First of all, Sigmund Freud didn’t pay much attention to the mother’s relationship to her own mother in his theorizing. In fact, he didn’t blame the mother much at all. In his famous case of a child with a horse phobia, “Little Hans” – although there was plenty of evidence of Little Hans’ mother’s emotional difficulties and of his parents’ marital conflict at the time (this was revealed rather recently when the Sigmund Freud Archives revealed information gained from interviews of the father and of Little Hans himself as an adult) – Freud attributed most of Little Hans’ problems to Hans’ own inner conflicts generated by his developmental stage and position in the family – his “Oedipal Conflict” (Freud, 1909), (Chused, 2007).

The early child analysts who studied with Sigmund Freud’s daughter, Anna Freud, gave more thought to the influence of parenting. Anna Freud and Dorothy Burlingham created “Hampstead War Nurseries” in which the impact of children’s separation from their mothers was observed and the recommendation was made to keep children with their families whenever possible, even during the bombings (Midgely, 2007).

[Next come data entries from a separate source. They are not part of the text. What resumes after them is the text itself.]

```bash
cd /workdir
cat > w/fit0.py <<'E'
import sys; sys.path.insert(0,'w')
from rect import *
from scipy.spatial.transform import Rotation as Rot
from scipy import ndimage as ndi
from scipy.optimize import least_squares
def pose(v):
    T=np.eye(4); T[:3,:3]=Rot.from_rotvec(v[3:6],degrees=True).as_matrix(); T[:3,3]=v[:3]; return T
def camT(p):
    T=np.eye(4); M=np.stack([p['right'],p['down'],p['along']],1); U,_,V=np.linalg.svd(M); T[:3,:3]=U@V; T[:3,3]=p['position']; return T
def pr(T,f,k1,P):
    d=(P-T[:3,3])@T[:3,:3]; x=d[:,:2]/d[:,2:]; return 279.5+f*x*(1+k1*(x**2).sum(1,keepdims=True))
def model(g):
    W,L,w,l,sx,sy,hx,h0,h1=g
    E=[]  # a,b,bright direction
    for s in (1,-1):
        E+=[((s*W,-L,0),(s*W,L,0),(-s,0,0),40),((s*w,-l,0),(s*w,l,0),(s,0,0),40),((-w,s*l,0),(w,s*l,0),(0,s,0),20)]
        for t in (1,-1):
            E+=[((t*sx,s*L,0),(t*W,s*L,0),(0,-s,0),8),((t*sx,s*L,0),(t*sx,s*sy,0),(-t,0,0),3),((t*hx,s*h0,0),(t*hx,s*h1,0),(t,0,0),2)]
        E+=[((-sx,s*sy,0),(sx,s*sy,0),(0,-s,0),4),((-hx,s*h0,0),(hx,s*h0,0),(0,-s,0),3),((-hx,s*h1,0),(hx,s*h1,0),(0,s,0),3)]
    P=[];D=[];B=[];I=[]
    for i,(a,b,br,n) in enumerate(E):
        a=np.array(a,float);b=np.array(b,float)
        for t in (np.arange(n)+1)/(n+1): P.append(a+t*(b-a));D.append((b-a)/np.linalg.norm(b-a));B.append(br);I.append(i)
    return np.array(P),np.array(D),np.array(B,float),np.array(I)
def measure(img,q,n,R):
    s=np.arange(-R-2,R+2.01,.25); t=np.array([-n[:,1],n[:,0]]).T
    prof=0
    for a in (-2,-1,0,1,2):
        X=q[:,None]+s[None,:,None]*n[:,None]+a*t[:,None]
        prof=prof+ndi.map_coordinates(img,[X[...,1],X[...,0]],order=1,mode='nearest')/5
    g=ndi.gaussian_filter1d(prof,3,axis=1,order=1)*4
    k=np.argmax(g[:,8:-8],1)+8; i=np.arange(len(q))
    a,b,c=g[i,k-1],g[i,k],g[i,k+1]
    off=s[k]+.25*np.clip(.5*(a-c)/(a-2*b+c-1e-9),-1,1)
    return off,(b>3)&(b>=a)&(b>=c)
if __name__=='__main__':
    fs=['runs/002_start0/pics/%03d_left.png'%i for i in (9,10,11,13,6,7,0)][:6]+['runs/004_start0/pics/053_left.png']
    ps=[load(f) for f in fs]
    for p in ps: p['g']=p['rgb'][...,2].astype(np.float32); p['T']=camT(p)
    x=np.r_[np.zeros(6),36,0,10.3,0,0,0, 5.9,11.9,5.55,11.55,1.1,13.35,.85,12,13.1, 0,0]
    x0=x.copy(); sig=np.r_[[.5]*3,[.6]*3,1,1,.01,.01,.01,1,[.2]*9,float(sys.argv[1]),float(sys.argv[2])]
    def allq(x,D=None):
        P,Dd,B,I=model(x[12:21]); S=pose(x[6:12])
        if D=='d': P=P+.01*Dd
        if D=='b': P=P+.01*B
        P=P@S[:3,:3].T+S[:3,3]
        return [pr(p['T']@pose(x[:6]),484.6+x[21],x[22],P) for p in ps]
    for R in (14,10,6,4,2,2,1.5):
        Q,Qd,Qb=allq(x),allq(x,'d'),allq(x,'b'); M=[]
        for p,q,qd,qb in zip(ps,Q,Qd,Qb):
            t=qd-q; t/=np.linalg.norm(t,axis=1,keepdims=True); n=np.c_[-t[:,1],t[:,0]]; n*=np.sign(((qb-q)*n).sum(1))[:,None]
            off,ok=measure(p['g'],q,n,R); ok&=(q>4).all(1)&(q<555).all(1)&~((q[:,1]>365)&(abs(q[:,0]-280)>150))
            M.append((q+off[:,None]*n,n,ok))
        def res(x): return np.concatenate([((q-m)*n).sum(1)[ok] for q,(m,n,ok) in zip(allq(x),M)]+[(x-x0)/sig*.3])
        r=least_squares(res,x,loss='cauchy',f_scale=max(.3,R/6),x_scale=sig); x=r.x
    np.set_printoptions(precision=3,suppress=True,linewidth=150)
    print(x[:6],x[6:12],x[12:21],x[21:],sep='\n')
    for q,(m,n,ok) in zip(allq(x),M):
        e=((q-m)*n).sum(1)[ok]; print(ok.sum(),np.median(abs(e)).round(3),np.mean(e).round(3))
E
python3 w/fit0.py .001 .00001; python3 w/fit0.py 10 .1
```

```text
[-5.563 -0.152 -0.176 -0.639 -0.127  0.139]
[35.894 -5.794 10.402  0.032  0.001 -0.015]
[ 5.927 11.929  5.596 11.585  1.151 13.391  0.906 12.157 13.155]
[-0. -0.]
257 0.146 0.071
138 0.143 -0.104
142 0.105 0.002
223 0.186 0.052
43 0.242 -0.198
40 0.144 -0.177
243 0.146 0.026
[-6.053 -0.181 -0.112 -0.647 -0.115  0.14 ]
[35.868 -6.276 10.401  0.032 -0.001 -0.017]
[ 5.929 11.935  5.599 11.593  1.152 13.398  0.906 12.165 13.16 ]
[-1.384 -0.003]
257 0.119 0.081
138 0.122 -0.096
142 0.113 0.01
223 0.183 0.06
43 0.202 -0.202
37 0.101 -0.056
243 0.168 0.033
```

One of the circle of early child analysts around Anna Freud, Berta Bornstein, wrote a classical paper describing her analytic treatment of the little boy she called “Frankie” (Bornstein, 1949). In this paper she hypothesized that Frankie’s mother’s relationship with her own mother – and to her preferred older brother – affected her own difficulty bonding to newborn Frankie and influenced her continuing relationship with her son.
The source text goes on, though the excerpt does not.